GitHub OAuth uses GitHub.com organization membership to grant and control access to your GitHub Enterprise instance.
Warning: Support for user authentication via GitHub OAuth will be removed after November 2015. To prepare for this, you should plan to implement a different authentication method. For more information, see "Authenticating users to your GitHub Enterprise instance."
If your company or organization already has an organization account with team members established on GitHub.com, you can use that organization account to grant and control access to your GitHub Enterprise instance. The first time a user logs into your instance, their Enterprise account is created with the same profile information, email addresses, and public SSH keys as their GitHub.com account.
Members of your GitHub.com organization do not take up license seats until they log into your Enterprise instance.
Register a new OAuth application
In the top right corner of any page, click your username.
On the left side of your profile page, under "Organizations", click the icon for your organization.
To the right of your organization name, click .
In the Organization Settings sidebar, click Applications.
- Under Organization applications, click Register new application.
- Fill in the form for your new application:
- Application name: the name you want to appear when users authorize your Enterprise instance to access their GitHub.com account information.
- Homepage URL: the URL of your Enterprise instance.
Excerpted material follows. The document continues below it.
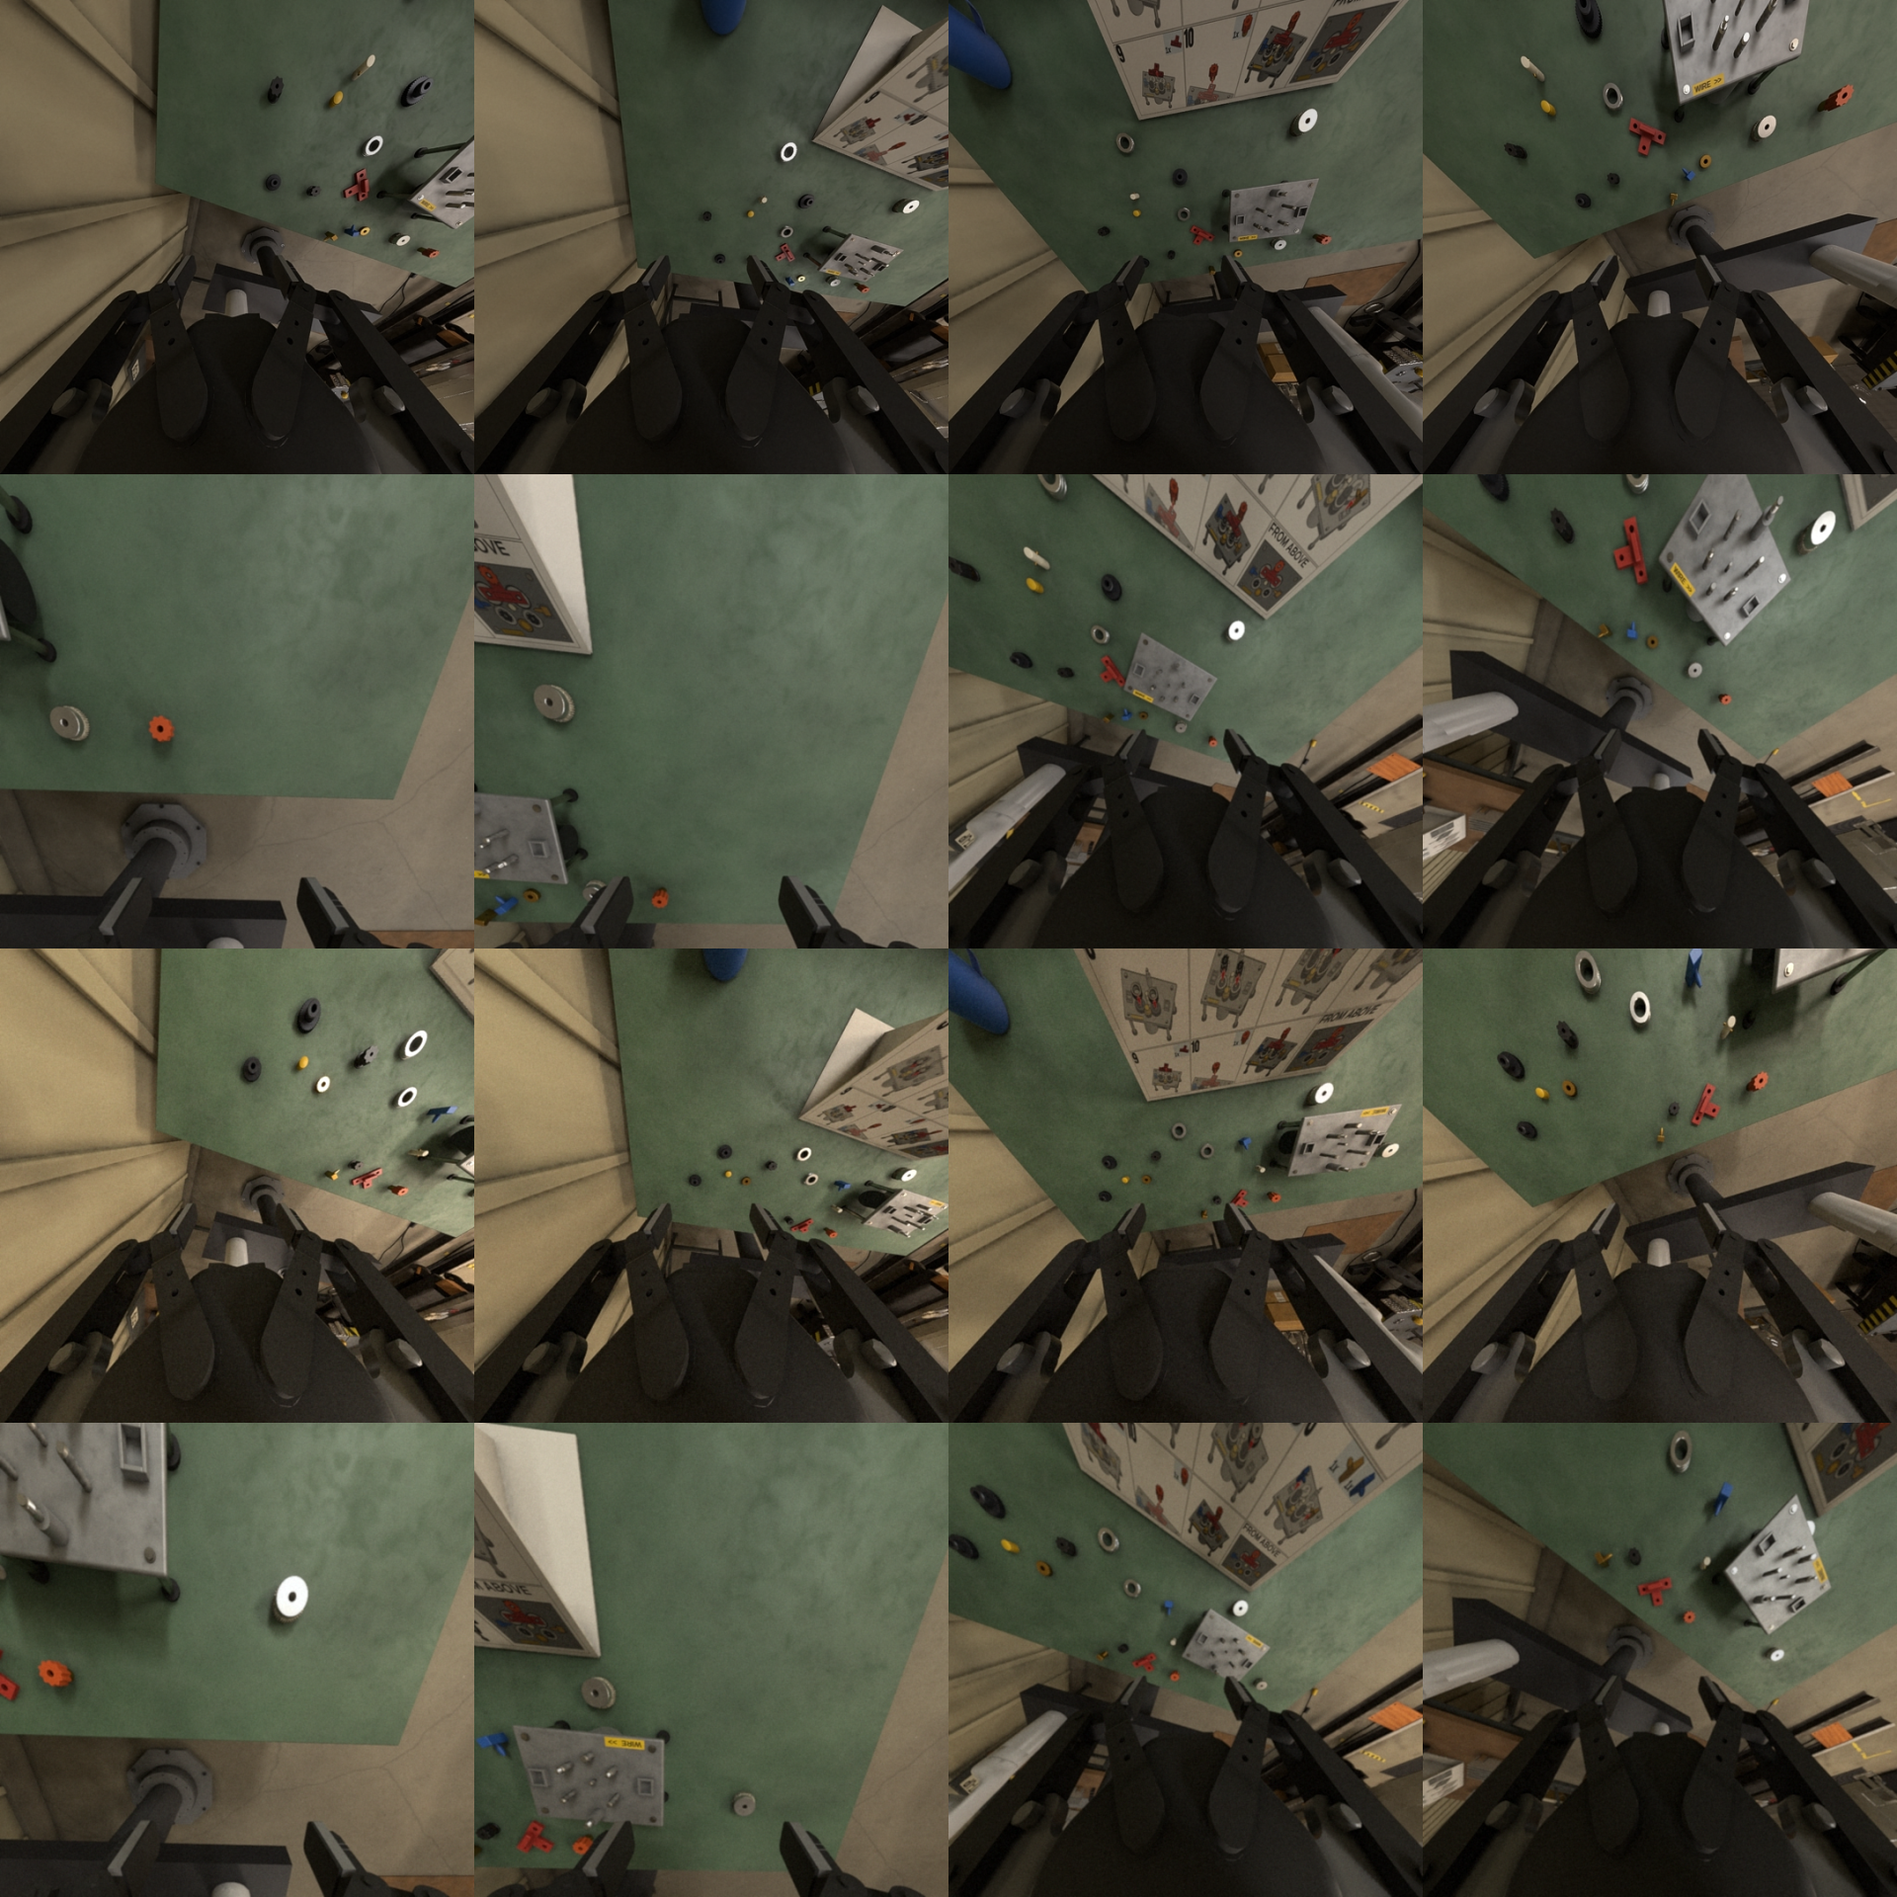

- Application description: optional, displayed to users when they authorize your application.
-
Authorization callback URL: the URL of your instance, followed by
/auth/github_oauth/callback
. e.g.,https://enterprise-hostname.com/auth/github_oauth/callback
. - Click Register application.
- Note the Client ID and Client Secret on the registration page. You will need them for configuring OAuth on your Enterprise instance.
Configure OAuth on your Enterprise instance
In the left sidebar, click Authentication.
Select GitHub OAuth.
- Fill in the OAuth settings:
- OAuth Client ID: The client ID created for the OAuth application above.
- OAuth Client Secret: The client secret created for the OAuth application above.
-
Organization name: The name of your GitHub.com organization. To restrict access to a certain team within your organization, you can also enter a
<organization_name>/<team_id>
pair. Use the/orgs/teams
endpoint in the GitHub API to find your team and retrieve its ID number.
User sign-in
To sign into GitHub Enterprise, users must take the following steps:
- On the Enterprise instance site, click Sign in. This should redirect you to GitHub.com’s sign-in page.
- On the GitHub.com sign-in page, enter your GitHub.com credentials.
- If you haven’t authorized your company’s application, you will be prompted to do so and redirected to your Enterprise instance.
- If you’ve already authorized the application, you will be redirected right away.
Promoting site administrators
Site administrators must be promoted manually. You can promote them from the site admin page or the command line tools.
For more information, see "Promoting or demoting a site administrator".
Suspending users
Users must be suspended manually. To suspend a user, see "Suspending and unsuspending users".